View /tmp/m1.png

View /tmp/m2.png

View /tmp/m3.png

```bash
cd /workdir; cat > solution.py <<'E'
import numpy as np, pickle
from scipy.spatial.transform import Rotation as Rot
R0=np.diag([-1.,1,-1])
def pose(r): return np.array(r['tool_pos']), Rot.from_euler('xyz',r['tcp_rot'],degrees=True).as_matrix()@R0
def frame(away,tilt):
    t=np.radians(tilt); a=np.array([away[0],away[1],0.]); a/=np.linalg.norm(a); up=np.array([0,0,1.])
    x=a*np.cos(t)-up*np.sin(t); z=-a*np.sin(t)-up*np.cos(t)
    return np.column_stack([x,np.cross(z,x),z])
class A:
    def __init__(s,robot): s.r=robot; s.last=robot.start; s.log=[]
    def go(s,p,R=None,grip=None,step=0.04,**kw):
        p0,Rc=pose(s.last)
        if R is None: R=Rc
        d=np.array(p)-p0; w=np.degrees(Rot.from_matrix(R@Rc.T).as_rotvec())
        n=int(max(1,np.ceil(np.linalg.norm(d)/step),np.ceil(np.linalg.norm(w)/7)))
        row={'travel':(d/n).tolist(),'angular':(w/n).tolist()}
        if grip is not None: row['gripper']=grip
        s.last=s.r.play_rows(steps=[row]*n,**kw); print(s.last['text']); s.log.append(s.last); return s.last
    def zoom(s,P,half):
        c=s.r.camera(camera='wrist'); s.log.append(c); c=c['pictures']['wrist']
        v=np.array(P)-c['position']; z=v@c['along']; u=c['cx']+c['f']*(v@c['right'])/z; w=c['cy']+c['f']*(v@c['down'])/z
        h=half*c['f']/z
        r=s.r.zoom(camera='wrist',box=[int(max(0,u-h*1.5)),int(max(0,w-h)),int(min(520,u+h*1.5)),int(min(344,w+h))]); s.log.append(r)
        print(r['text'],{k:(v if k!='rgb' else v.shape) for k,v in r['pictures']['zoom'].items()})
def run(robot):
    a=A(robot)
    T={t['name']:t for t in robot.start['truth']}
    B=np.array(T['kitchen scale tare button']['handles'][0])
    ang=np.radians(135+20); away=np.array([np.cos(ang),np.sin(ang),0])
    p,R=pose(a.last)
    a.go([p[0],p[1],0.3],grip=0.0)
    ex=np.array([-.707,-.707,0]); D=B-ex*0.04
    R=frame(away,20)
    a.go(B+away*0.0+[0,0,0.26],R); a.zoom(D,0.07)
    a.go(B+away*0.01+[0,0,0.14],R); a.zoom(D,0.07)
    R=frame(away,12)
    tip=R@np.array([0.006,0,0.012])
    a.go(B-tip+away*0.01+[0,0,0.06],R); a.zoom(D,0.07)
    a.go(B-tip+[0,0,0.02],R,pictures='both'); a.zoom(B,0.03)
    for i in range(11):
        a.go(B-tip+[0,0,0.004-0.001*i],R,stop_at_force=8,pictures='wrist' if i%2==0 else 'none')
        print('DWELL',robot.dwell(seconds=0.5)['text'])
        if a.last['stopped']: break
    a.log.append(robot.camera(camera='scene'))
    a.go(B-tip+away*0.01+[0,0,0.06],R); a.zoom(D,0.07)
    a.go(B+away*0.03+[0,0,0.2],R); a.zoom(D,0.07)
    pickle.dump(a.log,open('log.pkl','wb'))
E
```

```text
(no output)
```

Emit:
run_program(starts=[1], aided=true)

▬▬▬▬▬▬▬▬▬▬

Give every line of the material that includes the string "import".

import numpy as np, pickle
from scipy.spatial.transform import Rotation as Rot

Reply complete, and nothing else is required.